Manifestazioni a Suwayda nel 2023

A partire da domenica nel sud della Siria, tribù locali beduine sunnite si sono scontrate con gruppi armati drusi. Non è la prima volta che accade visto che tra le due minoranze è in corso da lungo tempo una faida che ogni tanto si riaccende. Nella provincia di Suwayda, a maggioranza drusa, l’Osservatorio siriano per i diritti umani (SOHR), con sede nel Regno Unito, stamattina contava almeno 250 morti (138 tra le forza combattenti), con 21 “esecuzioni sul campo”. Negli scontri i clan beduini e in seguito le forze governative sarebbero inoltre stati sostenuti da formazioni appartenenti alla galassia jihadista, con simboli sulle divise appartenenti allo Stato Islamico.

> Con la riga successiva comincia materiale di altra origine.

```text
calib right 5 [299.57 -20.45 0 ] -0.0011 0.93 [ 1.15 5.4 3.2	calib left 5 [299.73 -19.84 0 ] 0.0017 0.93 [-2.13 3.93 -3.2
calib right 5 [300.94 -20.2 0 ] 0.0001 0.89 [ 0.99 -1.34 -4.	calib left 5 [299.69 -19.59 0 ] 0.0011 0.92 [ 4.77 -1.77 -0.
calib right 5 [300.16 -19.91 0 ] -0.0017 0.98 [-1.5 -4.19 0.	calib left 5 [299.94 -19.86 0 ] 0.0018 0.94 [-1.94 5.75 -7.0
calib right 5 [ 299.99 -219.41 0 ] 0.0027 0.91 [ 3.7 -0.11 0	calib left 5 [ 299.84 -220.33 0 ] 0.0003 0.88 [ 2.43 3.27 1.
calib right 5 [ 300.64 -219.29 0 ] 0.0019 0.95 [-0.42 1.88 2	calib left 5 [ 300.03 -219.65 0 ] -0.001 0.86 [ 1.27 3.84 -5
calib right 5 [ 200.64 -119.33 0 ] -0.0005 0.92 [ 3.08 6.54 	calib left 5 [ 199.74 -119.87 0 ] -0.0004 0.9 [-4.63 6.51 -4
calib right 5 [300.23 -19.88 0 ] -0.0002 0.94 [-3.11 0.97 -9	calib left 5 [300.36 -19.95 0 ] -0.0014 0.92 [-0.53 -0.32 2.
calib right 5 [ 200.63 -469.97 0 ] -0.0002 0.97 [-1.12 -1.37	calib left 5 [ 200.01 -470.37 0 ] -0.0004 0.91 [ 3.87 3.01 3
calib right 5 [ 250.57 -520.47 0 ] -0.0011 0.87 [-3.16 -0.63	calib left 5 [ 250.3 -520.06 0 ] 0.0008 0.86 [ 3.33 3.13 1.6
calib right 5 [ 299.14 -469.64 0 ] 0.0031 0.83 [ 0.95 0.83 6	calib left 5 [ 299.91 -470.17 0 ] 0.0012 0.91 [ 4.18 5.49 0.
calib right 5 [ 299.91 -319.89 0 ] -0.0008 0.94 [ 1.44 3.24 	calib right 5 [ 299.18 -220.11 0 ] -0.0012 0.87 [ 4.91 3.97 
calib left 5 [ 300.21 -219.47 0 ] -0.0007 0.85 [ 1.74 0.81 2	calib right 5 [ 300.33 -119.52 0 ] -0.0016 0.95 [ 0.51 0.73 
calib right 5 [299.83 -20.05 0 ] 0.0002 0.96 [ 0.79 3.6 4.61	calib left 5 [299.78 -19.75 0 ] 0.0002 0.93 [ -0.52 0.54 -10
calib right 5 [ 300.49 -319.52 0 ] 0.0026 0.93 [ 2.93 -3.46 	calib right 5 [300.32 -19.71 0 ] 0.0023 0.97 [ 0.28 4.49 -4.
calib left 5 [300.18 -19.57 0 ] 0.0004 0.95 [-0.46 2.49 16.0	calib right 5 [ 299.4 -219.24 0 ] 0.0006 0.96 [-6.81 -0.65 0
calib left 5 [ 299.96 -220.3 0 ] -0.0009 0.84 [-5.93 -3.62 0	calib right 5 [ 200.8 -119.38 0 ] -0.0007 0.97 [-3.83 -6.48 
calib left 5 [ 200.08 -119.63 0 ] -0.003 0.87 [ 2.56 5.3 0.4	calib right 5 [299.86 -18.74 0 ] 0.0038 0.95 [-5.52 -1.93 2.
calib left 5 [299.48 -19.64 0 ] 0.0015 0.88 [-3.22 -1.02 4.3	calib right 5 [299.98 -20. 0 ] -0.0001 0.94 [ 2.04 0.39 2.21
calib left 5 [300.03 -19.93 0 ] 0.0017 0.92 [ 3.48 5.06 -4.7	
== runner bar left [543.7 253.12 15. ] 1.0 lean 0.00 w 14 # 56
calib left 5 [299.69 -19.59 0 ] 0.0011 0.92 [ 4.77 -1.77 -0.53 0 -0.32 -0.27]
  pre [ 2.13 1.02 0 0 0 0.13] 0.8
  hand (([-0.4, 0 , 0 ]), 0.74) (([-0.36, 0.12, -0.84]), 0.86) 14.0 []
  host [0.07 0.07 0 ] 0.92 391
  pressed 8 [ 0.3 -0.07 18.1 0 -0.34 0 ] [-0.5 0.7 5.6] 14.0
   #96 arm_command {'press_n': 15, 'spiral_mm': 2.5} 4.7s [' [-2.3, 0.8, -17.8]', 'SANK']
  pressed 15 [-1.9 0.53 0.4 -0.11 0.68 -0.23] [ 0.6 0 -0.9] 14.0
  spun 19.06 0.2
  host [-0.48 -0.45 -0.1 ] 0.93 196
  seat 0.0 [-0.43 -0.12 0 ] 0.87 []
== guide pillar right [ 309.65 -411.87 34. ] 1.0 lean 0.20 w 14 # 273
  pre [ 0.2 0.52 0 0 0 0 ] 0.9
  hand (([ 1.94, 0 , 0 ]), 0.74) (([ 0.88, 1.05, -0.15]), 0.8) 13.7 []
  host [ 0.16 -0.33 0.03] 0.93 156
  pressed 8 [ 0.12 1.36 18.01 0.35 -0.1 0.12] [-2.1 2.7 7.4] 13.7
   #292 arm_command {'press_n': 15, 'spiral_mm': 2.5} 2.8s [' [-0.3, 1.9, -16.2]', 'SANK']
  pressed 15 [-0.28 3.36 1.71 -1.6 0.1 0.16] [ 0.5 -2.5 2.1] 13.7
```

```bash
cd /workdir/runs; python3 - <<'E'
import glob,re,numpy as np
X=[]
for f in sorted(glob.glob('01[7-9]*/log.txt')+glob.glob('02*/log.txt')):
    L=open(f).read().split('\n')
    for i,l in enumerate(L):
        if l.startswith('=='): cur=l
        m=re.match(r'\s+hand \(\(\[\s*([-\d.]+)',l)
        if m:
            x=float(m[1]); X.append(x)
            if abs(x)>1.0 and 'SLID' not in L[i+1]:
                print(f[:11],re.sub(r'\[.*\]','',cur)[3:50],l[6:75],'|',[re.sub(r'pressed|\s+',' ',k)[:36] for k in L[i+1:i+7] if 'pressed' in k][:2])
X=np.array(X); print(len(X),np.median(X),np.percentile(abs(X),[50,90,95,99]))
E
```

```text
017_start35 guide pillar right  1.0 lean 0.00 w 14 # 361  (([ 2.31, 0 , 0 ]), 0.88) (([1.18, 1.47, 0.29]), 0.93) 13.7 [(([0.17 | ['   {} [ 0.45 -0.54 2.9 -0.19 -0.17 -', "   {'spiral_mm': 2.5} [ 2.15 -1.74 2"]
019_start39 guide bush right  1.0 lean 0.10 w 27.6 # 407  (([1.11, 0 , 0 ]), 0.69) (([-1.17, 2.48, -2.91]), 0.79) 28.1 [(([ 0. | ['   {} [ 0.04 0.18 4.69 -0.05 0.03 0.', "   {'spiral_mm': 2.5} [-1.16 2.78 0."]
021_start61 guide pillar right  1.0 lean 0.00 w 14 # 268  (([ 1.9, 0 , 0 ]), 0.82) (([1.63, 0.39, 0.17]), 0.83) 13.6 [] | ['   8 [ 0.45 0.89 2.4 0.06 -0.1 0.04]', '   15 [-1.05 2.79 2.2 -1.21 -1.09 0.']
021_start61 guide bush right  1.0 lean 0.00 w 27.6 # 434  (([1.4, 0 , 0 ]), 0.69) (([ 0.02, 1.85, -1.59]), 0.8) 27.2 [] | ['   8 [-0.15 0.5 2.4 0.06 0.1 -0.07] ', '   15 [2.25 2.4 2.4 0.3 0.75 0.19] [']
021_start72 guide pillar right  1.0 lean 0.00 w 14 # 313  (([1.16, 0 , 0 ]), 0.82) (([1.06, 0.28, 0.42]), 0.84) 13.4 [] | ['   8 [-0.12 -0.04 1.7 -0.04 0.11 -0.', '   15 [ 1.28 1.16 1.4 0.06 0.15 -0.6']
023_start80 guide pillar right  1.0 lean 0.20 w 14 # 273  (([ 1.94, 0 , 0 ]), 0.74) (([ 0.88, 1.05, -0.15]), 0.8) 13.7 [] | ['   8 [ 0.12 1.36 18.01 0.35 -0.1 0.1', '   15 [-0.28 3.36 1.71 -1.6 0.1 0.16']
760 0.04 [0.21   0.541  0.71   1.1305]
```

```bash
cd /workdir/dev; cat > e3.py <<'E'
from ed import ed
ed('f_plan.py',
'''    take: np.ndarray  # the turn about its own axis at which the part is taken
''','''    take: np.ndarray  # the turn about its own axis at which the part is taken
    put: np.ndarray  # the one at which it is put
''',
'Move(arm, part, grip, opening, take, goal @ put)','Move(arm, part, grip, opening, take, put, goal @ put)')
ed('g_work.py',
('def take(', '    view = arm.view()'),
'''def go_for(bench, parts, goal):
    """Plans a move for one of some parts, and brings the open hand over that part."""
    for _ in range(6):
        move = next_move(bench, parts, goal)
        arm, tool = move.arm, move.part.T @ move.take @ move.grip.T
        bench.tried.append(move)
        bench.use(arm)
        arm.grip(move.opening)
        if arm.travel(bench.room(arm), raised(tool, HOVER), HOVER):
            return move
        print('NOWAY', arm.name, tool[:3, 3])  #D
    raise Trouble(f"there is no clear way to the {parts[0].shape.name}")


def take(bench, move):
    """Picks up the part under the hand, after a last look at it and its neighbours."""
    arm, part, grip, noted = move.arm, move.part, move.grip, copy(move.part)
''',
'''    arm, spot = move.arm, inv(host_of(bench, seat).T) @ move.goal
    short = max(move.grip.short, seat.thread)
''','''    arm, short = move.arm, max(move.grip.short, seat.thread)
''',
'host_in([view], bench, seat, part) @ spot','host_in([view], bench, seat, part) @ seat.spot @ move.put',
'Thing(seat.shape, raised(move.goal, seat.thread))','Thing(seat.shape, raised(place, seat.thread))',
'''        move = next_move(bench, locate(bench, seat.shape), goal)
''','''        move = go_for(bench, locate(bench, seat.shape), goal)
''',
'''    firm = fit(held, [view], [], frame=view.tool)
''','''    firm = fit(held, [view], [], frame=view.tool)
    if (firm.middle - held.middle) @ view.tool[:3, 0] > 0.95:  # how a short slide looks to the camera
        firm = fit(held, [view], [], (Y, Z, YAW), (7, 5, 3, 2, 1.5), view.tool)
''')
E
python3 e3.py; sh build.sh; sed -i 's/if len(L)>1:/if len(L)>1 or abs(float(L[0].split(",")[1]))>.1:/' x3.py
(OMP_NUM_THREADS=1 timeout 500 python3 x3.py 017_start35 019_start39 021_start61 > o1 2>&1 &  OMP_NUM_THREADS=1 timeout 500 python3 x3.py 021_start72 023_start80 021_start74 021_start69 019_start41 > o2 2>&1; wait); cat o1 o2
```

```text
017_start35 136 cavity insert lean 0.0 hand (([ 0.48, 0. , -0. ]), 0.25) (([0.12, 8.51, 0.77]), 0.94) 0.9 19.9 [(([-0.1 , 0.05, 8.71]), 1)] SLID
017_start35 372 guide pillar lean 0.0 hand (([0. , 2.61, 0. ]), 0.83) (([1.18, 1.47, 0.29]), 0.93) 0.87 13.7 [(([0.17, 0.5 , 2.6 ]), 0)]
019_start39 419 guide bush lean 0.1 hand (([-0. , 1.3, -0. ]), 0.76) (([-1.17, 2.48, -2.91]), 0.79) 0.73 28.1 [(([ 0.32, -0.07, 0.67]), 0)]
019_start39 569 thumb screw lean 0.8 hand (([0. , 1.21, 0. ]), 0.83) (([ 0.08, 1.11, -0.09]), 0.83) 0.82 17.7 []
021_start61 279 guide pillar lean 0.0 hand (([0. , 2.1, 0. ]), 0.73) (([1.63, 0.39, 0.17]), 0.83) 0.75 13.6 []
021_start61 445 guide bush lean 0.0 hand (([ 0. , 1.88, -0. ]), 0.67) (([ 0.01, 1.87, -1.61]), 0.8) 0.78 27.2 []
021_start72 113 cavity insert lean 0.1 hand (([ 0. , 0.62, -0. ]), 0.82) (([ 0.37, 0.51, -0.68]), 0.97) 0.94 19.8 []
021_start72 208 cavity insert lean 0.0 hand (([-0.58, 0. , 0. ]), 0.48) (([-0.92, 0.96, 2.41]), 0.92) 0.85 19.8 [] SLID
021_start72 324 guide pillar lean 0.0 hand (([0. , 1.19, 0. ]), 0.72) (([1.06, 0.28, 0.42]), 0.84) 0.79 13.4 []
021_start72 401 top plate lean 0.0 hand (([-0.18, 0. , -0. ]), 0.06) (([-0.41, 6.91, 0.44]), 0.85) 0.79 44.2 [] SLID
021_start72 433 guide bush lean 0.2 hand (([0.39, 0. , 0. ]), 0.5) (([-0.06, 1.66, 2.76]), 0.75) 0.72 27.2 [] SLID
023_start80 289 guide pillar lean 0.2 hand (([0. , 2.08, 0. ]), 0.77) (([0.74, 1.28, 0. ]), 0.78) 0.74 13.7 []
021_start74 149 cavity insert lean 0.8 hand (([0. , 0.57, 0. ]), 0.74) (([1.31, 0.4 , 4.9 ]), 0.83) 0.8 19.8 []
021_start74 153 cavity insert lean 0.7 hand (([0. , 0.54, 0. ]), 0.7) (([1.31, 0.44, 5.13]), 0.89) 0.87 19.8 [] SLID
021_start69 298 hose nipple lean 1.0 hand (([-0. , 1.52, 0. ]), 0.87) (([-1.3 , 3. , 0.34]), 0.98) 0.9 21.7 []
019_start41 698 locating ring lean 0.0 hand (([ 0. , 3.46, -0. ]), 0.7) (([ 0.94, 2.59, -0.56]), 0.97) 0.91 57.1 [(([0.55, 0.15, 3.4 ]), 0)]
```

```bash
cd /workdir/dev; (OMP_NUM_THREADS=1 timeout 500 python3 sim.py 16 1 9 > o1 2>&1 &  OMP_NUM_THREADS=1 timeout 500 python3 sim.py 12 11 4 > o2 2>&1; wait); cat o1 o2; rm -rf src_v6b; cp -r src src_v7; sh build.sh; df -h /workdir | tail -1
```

Gli scontri hanno provocato l’immediata reazione del governo centrale dell’autoproclamatosi presidente siriano Ahmad al-Shara. Le truppe agli ordini di Damasco hanno rapidamente iniziato a colpire con l’artiglieria Suwayda, per poi entrare in città. Oltre alle esecuzioni sommarie sono stati denunciati saccheggi, profanazioni e l’incitamento all’odio settario nei confronti degli ‘infedeli’ drusi, accuse confermate da diversi video apparsi sui social. Il tutto anche nei villaggi della provincia attraversati dai governativi lungo il loro percorso.

L’avanzata delle truppe governative di Damasco è stata osteggiata da Israele. Il governo di Benjamin Netanyahu ha ordinato alla propria aviazione di bombardare le strade di accesso a Suwayda, colpendo anche alcuni mezzi del nuovo esercito regolare siriano. L’interesse dello Stato ebraico e puramente strategico e c’entra poco con la difesa dei drusi: approfittando della presa del potere di al-Shara lo scorso dicembre dalle alture del Golan occupate dal 1967 l’esercito israeliano ha ampliato il suo controllo di fatto nell’area, creando una ‘zona cuscinetto’ nella Siria meridionale lungo il suo confine nord-orientale.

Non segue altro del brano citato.